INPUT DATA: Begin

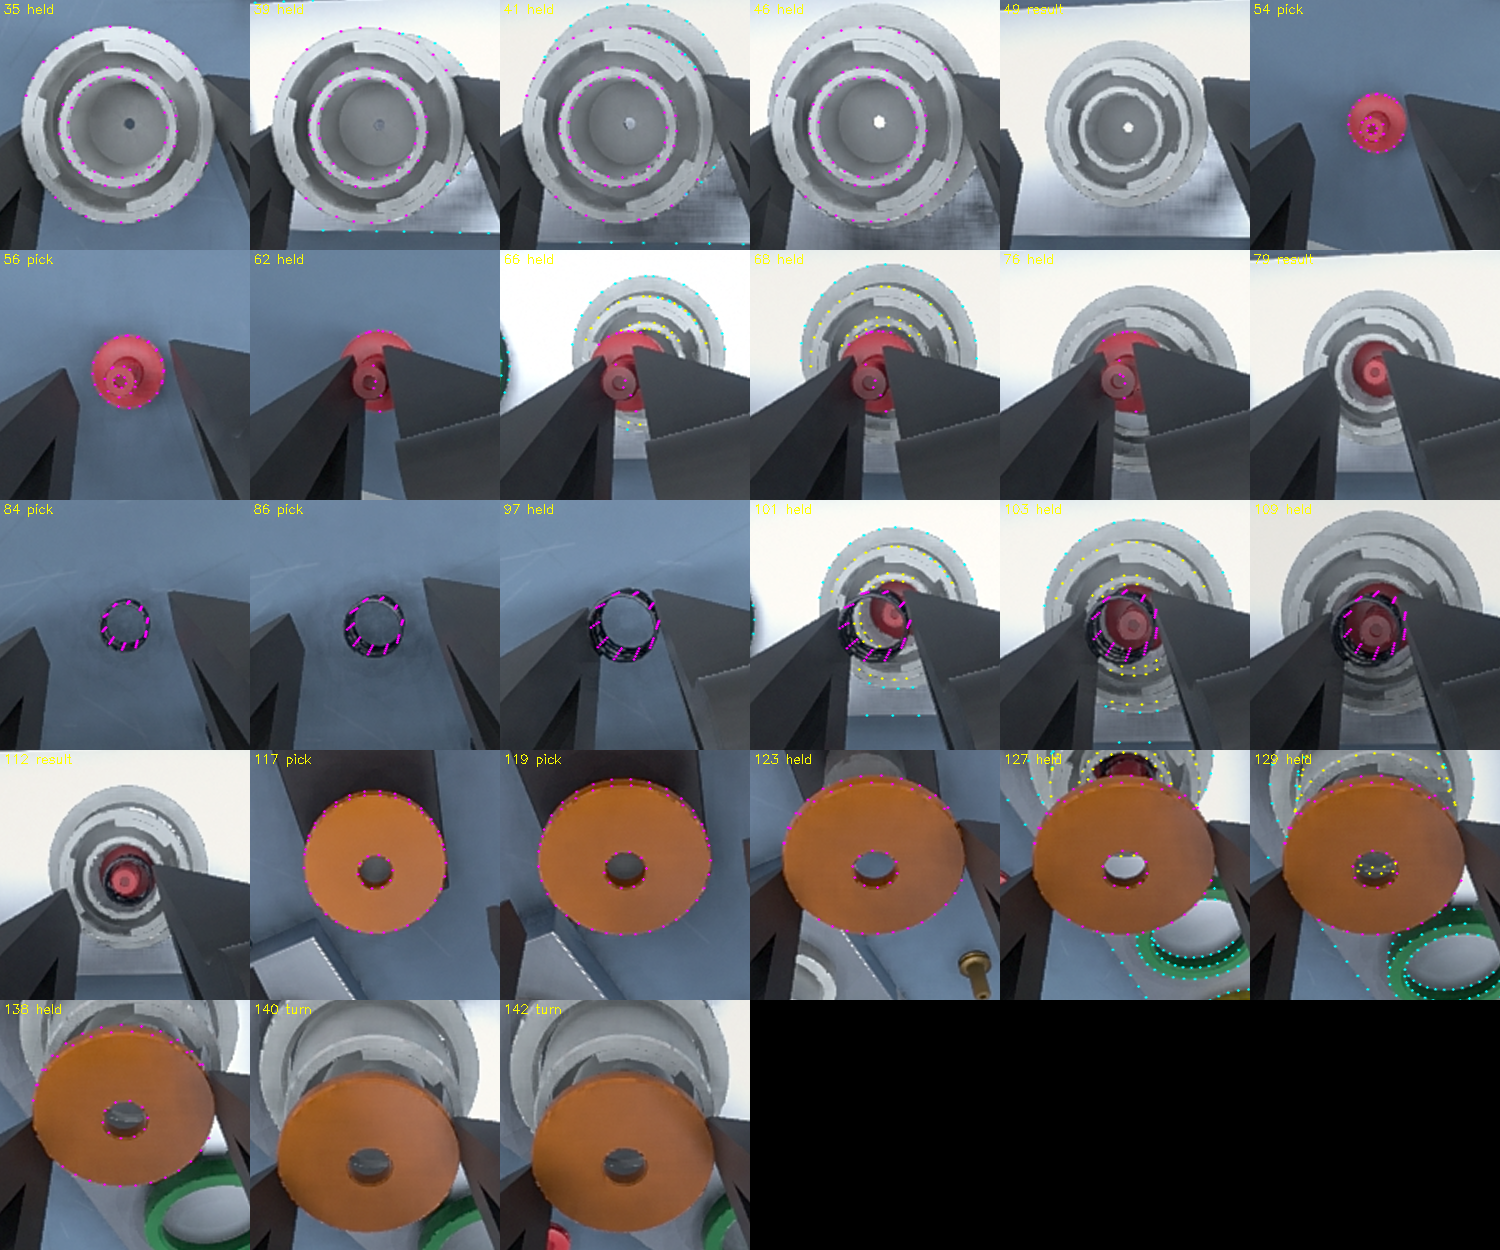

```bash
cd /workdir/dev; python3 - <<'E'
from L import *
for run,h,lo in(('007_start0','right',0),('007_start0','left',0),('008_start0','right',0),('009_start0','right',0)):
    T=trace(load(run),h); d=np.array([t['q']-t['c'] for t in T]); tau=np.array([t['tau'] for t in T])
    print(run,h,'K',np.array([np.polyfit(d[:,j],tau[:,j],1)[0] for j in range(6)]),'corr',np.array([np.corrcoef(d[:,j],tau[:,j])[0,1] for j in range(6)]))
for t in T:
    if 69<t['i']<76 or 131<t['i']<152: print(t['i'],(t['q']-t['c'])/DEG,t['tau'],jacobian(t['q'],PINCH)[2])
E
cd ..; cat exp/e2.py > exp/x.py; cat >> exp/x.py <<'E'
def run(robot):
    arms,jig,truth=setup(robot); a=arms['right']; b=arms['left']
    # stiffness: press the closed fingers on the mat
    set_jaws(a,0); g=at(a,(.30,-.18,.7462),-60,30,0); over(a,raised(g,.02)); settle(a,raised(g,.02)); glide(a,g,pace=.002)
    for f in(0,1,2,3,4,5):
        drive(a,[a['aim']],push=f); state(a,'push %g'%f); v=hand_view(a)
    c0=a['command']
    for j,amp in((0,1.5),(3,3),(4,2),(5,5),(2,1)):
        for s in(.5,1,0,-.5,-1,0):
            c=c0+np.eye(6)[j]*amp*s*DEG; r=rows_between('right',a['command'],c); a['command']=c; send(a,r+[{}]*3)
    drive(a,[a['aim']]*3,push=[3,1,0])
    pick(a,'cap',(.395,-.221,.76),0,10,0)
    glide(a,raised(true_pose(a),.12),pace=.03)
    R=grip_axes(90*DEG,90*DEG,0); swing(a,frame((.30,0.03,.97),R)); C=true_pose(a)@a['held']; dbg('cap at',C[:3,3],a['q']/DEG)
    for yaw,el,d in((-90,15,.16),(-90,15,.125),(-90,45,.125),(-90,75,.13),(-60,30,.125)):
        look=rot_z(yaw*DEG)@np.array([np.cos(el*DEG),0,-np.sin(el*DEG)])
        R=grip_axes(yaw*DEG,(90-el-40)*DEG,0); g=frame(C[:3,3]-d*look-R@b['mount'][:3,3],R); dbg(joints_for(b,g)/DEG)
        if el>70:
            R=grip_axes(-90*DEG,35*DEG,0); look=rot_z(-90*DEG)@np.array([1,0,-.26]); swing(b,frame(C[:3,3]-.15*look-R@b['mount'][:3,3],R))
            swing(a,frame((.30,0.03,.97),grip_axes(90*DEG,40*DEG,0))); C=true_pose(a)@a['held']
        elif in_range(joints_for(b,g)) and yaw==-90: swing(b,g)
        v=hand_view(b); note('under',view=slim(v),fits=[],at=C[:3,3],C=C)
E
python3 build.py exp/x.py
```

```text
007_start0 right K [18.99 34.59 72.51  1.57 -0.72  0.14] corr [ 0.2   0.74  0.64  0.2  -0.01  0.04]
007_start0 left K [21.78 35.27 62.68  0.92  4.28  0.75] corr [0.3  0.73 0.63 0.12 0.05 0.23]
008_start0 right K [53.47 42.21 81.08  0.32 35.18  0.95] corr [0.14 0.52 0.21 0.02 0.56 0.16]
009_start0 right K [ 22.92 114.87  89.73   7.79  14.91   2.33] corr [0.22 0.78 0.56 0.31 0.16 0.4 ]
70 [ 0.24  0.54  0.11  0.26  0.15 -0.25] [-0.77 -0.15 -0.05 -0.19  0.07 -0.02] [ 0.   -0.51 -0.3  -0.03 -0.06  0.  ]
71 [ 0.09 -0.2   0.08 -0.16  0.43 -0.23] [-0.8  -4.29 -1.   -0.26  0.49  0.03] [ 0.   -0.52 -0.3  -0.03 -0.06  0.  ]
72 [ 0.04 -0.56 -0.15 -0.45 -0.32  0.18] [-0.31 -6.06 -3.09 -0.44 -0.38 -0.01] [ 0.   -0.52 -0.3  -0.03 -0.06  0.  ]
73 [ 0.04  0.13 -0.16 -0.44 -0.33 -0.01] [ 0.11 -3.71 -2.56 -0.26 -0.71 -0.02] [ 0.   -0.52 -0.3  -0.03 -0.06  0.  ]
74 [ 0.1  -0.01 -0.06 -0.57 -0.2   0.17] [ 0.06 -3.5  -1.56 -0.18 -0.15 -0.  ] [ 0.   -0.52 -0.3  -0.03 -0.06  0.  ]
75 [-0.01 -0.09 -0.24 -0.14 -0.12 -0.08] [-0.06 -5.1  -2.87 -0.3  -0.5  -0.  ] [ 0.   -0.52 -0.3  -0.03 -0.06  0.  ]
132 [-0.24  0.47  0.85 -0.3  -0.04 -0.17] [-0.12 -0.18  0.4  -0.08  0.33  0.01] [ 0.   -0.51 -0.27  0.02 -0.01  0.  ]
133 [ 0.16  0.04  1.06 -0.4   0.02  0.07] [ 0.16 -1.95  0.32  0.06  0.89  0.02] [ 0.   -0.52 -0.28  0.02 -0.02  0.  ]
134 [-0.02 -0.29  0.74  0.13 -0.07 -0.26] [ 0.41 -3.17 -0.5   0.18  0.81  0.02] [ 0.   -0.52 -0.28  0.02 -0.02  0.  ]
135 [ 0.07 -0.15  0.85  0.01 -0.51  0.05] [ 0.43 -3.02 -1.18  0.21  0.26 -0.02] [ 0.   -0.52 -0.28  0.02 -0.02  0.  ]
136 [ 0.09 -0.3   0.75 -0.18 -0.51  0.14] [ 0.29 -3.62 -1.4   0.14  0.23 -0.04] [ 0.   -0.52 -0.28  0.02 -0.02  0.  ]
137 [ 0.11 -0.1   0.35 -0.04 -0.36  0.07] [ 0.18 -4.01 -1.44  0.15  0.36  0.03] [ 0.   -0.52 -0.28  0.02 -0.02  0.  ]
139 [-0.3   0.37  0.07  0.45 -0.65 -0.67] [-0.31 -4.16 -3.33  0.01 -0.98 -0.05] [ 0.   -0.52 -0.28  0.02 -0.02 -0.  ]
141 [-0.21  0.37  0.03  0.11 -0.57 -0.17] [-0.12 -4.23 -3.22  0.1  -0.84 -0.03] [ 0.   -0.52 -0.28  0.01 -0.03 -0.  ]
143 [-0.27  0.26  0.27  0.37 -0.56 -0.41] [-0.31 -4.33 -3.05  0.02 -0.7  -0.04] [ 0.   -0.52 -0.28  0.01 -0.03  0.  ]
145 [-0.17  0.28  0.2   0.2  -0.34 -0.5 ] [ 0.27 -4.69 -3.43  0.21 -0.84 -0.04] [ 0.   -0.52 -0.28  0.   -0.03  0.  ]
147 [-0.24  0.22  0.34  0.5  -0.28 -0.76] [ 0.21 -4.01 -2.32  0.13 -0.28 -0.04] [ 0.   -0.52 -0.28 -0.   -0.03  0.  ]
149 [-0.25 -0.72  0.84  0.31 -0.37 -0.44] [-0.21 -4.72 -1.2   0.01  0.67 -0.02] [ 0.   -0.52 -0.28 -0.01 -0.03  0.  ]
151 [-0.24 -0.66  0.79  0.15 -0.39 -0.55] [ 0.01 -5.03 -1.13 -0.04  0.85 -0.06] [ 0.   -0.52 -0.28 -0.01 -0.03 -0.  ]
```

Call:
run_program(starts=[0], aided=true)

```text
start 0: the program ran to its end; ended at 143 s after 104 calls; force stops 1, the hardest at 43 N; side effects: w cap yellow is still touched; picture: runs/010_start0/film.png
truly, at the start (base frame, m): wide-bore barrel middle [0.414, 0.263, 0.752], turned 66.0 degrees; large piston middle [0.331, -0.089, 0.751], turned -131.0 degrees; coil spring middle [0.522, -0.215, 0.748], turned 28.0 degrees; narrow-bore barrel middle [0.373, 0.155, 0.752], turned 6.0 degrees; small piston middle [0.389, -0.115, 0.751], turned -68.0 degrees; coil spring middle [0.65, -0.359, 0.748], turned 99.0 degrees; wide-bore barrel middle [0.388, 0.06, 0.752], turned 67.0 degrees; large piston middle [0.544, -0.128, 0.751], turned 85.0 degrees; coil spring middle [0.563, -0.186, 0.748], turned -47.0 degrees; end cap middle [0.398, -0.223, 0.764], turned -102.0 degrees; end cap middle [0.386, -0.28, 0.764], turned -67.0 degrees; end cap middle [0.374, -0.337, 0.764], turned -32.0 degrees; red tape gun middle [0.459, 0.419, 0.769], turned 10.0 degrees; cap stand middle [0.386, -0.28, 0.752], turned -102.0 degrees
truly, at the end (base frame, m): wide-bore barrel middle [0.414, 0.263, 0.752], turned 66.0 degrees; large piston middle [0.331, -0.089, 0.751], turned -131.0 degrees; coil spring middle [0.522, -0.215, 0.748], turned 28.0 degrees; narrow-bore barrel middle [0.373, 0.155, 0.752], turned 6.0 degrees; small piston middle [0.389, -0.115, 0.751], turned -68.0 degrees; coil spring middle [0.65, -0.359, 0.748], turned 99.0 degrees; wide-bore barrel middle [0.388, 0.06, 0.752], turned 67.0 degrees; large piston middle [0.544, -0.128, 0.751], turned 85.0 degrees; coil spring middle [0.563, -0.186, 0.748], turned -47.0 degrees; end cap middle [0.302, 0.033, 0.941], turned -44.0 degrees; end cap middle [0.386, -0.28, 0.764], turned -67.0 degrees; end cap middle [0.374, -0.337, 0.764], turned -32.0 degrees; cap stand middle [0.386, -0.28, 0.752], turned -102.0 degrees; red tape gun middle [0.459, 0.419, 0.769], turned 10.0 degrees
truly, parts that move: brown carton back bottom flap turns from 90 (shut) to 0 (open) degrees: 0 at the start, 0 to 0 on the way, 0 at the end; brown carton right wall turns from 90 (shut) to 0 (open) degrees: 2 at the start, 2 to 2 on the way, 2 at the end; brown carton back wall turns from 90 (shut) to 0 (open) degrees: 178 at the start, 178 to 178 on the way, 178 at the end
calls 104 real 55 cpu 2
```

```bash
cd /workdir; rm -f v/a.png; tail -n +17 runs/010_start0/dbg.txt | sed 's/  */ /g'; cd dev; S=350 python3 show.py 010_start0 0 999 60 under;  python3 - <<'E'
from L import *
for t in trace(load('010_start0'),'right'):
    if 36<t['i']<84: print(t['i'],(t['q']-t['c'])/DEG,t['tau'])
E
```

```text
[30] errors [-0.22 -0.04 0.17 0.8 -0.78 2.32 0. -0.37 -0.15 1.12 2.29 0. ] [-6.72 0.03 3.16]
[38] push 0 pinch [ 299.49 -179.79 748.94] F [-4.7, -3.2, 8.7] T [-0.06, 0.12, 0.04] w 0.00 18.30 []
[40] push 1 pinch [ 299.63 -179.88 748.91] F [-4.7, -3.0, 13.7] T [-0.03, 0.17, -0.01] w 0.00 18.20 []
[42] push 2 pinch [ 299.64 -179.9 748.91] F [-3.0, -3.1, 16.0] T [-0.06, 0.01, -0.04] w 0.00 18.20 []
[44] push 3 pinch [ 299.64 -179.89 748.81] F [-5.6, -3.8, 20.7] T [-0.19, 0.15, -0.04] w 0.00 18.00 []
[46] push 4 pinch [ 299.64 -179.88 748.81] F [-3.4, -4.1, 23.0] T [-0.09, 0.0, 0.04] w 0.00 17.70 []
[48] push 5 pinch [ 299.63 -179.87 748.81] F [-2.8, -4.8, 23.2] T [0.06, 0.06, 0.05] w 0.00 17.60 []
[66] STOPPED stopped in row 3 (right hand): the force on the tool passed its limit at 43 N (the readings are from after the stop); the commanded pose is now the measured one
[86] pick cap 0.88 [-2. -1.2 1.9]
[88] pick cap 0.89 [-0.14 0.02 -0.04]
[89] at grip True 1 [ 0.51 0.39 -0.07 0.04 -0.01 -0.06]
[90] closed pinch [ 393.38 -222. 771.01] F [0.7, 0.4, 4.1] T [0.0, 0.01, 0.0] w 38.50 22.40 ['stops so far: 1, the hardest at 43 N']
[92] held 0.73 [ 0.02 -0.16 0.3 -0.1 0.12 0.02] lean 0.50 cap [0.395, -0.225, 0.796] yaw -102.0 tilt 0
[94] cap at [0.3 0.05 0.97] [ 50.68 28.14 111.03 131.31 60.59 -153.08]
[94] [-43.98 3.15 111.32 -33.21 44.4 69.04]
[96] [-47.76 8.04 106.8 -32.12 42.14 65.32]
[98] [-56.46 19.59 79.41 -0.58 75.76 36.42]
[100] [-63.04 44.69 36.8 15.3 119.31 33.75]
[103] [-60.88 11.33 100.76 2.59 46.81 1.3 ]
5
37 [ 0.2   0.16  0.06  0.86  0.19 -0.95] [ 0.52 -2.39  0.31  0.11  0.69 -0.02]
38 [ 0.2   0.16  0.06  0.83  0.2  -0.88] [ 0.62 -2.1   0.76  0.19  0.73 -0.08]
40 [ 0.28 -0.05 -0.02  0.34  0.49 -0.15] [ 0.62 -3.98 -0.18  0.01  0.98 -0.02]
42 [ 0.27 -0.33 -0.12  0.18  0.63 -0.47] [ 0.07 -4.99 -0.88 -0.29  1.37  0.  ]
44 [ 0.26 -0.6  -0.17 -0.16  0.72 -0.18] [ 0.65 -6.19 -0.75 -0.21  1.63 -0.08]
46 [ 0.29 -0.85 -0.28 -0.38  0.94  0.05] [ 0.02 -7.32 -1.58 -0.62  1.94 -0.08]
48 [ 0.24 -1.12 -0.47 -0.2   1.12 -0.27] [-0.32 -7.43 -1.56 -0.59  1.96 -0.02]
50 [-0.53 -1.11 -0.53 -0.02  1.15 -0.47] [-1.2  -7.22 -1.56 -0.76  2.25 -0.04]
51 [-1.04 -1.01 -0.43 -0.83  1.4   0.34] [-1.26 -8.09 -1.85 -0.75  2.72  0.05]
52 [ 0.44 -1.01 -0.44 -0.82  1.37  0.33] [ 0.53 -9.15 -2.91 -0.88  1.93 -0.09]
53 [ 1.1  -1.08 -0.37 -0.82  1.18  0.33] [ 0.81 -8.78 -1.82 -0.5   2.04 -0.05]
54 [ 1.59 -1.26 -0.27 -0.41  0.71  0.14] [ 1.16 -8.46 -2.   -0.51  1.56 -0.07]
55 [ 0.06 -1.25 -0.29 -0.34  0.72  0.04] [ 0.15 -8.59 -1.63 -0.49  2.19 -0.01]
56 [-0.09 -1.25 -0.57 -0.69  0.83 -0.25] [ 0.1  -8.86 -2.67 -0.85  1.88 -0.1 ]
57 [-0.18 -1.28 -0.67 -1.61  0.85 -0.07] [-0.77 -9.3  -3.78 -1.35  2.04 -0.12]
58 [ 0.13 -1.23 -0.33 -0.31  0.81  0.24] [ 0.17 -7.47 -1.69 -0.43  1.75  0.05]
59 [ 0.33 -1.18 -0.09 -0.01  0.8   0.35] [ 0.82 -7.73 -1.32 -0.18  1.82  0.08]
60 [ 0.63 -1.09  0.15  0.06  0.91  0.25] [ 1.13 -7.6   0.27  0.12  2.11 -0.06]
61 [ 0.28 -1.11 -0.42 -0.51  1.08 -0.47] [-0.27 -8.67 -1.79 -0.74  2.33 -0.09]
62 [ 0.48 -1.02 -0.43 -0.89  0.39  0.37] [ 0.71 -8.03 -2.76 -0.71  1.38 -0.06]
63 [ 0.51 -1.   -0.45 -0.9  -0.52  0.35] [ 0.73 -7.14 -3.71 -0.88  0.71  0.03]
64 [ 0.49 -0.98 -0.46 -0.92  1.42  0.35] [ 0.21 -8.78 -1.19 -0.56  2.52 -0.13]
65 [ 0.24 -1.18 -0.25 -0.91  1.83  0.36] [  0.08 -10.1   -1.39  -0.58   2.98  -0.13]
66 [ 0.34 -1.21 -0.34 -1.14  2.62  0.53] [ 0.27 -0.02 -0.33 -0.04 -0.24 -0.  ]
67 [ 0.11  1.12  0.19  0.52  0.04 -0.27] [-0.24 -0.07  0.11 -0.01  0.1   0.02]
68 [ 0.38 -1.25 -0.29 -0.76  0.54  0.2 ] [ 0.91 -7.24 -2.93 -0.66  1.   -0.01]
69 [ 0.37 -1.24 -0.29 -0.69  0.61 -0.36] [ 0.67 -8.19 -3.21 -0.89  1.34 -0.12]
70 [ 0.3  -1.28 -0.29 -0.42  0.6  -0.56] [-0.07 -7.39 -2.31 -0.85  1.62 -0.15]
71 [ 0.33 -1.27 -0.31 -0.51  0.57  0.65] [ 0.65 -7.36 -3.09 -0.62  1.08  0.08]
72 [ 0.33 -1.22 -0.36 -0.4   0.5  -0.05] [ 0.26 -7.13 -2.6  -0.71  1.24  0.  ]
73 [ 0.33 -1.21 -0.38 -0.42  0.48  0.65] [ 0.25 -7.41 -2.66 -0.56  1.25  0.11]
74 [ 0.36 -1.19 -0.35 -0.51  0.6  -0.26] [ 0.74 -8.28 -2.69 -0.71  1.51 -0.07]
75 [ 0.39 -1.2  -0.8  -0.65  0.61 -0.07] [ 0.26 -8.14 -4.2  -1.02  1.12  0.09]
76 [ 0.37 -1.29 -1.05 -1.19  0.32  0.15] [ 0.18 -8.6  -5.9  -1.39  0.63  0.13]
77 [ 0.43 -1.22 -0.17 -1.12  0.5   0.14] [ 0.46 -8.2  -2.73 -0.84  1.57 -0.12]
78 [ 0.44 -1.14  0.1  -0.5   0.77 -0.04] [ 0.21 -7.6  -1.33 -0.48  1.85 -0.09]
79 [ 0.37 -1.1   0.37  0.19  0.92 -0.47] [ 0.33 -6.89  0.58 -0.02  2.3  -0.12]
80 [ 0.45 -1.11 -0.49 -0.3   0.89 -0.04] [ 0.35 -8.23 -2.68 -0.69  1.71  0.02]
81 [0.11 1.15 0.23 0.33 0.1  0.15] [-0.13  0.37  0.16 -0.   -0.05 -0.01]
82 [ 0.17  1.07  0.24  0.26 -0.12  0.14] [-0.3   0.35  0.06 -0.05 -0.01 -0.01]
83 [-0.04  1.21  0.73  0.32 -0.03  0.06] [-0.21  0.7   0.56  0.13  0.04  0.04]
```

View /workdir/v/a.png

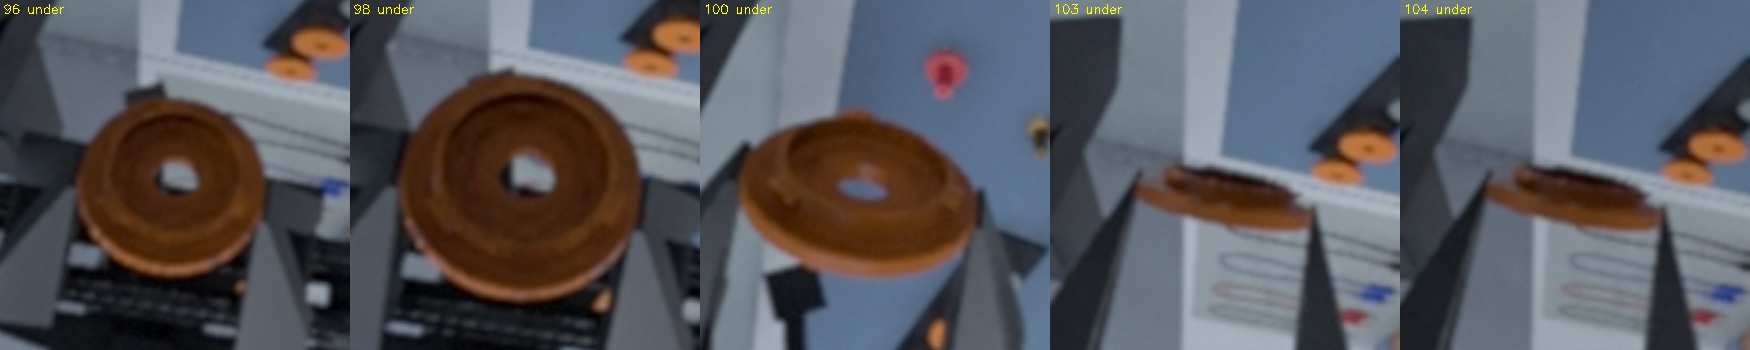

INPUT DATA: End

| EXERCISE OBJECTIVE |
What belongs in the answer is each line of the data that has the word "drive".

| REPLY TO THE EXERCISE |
        drive(a,[a['aim']],push=f); state(a,'push %g'%f); v=hand_view(a)
    drive(a,[a['aim']]*3,push=[3,1,0])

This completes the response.